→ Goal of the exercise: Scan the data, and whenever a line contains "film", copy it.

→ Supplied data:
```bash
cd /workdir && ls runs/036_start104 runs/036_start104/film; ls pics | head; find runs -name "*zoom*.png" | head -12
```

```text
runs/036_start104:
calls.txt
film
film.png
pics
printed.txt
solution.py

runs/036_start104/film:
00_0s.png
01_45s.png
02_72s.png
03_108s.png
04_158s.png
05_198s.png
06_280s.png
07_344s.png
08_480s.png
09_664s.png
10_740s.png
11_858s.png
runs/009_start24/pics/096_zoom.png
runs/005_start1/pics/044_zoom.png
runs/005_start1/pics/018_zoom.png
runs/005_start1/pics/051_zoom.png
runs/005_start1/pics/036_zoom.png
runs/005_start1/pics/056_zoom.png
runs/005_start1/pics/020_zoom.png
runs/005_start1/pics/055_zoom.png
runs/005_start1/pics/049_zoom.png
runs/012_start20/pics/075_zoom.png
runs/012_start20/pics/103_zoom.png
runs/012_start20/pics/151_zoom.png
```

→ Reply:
cd /workdir && ls runs/036_start104 runs/036_start104/film; ls pics | head; find runs -name "*zoom*.png" | head -12
film
film.png
runs/036_start104/film:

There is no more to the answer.